How to field dress a deer

How to field dress a deer


[Roy]
It looks like he’s down, get up here and check and make sure. [Narrator]
When you’re approaching a deer that you’ve shot, you want to make sure the animal is
dead. You do not want to grab hold of a wounded
animal. [Roy]
I believe he’s dead. [Narrator]
Once that you’ve determined that it’s dead, tag the deer to make it a legal kill. After properly filling out the tag you can
attach it to the leg of the animal or you may have to save the head of the deer for
proof of sex so it makes sense to attach the tag to the ear or antlers. Once properly tagged, you’re ready to begin
field dressing. [Roy]
You got it? [Mike]
Yes, sir. [Roy]
And on a buck to make sure they’ve got enough skin left to make a shoulder mount with we
don’t want to cut him any higher than the sternum right here because they’re going to
need the hide behind the shoulders forward to make a shoulder mount. So you want to start at eh pelvic area, and
just cut down between the hams. Get to
where you can make an incision and come right up around his genitalia. And go ahead and get those out of the way. And you can just take those off and discard
them. And if you’ll just cut around those mammary
glands and get rid of that. [Narrator]
If you’re field dressing a doe, the process of removing the mammary glands is very similar
to removing the genitals of the buck. [Roy]
There you go. [Narrator]
Back on the buck we were working on, the process of carefully opening the abdomen continues. Something to keep in mind as you watch this
is, is that each year many hunters severely cut themselves or a fellow hunter while field
dressing. A few tips to remember include: make sure
you have a good hold on the knife, keep the blade pointed away from you and others and
cut away from your body. Take your time and let your partner know you’re
doing to avoid accidents. [Roy]
Take it up to the sternum. Now then go ahead and stop there. Since it’s a buck if it were going to be mounted,
you wouldn’t want to cut any further up than that but to get the intestines or the lungs
and heart out, you’re going to have to cut around the diaphragm and reach up in to get
them out. You can cut on up to about here and stop. Stand behind the shoulders with it. There you go, that’s plenty far. We’ll leave enough hide for the taxidermist. There you go. Stand on his legs and pull up on his tail. [Narrator]
You may have noticed that Mike has been wearing rubber gloves. There are a couple of reasons for this. First many deer carry ticks that begin to
migrate off the carcass as it cools. Wearing rubber gloves can help prevent the
ticks from infecting you with any disease they might carry. Secondly, if you had any cuts on your hands
or breaks in the skin, the gloves can help protect you against infection. [Roy]
He’s in pretty good shape. [Mike]
Yes he is. [Roy]
Be sure to get all the intestines out. And the next thing we want to do is pick him
up and drain him. And get all that blood out of there so it
doesn’t dry on the meat. Let’s turn him over and drain him out. [Narrator]
Notice how Mike has kept his hunter orange vest and cap on throughout this process. In some areas wearing hunting orange is required
but even where it’s not required, keeping your hunter orange on while field dressing
is an excellent idea so that you’re not mistaken for game.

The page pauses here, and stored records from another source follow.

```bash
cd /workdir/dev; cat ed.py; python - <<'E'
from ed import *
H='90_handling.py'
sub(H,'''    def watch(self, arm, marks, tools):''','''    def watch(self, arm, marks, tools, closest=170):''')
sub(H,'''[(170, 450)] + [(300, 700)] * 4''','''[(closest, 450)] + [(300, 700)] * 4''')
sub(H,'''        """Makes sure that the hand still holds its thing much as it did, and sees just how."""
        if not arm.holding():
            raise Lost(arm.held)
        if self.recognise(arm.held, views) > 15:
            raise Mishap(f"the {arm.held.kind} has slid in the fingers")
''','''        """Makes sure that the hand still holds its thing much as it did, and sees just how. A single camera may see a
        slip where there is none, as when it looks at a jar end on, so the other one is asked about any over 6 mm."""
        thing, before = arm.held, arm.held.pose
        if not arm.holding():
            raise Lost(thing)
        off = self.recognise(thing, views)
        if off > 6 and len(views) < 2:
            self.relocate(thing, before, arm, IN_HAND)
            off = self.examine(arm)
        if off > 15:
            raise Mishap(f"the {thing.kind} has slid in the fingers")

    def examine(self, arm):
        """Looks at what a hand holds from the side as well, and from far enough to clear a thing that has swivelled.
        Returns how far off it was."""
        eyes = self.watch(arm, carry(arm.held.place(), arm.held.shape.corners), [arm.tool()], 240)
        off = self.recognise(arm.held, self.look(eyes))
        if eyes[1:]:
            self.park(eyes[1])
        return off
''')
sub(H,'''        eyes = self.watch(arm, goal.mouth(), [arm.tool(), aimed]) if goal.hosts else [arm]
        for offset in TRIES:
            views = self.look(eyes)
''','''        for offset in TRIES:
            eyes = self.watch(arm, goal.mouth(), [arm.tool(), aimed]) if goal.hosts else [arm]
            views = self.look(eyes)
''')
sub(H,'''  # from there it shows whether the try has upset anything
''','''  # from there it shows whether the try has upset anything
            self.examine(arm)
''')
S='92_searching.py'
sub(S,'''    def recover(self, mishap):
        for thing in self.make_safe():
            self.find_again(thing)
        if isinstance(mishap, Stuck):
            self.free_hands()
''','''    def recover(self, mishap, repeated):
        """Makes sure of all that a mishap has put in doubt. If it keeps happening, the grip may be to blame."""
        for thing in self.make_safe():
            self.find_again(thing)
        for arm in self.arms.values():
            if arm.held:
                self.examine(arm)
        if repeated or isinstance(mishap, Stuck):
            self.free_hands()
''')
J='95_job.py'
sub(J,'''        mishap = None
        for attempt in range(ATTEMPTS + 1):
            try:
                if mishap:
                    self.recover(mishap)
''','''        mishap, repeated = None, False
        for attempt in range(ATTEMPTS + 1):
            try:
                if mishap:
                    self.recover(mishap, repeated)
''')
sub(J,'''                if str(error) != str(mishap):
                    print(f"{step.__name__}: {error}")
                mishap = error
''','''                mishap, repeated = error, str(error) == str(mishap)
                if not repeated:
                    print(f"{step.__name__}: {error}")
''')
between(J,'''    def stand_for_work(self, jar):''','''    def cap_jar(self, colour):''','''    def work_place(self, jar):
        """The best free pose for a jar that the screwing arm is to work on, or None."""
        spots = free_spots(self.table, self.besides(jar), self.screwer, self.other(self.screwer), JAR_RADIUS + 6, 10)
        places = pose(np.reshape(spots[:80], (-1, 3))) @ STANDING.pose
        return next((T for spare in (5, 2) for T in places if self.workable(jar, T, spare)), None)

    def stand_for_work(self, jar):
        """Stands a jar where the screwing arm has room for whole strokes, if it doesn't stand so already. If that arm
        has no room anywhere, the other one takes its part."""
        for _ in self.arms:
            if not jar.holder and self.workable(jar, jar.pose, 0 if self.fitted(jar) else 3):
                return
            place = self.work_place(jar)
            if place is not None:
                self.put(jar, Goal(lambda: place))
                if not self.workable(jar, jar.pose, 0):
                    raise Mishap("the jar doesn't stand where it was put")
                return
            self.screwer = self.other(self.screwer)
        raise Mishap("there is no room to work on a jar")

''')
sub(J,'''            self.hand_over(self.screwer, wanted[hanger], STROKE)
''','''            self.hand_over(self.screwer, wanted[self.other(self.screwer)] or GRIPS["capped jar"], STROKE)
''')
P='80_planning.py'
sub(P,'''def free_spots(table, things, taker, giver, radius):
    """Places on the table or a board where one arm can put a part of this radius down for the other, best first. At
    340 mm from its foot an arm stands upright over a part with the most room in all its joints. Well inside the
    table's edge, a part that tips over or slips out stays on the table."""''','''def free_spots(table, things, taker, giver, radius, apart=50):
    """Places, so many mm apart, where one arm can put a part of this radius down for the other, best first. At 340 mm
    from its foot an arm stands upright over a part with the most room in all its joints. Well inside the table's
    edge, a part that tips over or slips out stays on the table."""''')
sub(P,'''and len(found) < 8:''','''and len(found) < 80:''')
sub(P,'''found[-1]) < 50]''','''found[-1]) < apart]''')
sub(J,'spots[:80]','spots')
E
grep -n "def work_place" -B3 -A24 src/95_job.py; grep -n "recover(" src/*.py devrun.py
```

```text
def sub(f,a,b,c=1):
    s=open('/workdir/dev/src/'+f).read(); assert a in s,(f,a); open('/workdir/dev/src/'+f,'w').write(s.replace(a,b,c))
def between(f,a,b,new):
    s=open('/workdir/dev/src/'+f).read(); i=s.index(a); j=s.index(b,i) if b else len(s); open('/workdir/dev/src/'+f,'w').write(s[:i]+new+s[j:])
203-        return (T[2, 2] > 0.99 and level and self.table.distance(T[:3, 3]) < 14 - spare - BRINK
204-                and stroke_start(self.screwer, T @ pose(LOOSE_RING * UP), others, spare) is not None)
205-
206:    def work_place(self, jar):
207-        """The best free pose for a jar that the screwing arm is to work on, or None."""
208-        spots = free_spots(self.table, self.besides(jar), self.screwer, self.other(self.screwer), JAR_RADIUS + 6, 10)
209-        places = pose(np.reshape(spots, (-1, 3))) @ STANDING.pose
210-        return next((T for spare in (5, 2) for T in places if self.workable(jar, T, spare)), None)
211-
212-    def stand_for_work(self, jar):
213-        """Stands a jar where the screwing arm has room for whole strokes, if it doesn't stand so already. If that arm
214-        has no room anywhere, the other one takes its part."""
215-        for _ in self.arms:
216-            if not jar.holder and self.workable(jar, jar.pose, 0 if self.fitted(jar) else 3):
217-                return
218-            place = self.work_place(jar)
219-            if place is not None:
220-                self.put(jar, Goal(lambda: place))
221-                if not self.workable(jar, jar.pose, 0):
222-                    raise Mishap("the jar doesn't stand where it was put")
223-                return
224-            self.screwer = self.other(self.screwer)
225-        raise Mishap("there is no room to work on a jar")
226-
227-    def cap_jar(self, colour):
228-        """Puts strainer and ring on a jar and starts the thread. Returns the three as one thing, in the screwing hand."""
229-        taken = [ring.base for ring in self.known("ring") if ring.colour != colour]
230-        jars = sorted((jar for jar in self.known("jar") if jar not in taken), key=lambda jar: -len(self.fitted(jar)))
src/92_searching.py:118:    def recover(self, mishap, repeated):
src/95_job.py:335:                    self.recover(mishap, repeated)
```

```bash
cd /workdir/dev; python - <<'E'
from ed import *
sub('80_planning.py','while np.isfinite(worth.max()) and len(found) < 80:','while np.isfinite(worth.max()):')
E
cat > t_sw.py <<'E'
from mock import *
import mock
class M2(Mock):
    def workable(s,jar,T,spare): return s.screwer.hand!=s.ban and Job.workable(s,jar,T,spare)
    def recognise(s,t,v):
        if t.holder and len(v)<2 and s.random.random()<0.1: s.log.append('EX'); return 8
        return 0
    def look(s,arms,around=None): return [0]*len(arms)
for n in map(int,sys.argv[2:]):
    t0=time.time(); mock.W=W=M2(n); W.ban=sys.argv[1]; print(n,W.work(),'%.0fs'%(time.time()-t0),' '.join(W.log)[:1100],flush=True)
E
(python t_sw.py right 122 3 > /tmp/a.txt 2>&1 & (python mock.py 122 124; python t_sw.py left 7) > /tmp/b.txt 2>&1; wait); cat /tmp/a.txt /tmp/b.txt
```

4 Replies to “How to field dress a deer”

  1. I have never hunted before and I am looking to start this season… I've always shot both as a civilian and in the Army… I have a pretty good understanding of what needs to be done and how to start my own trails and errors… I need a little guidance on the field dressing part tho… do you call in the kill first? Do you only field dress and then take to a processor? What point are you allowed to remove the deers head? ( if you are keeping it)?
    And help is appreciated, thank you.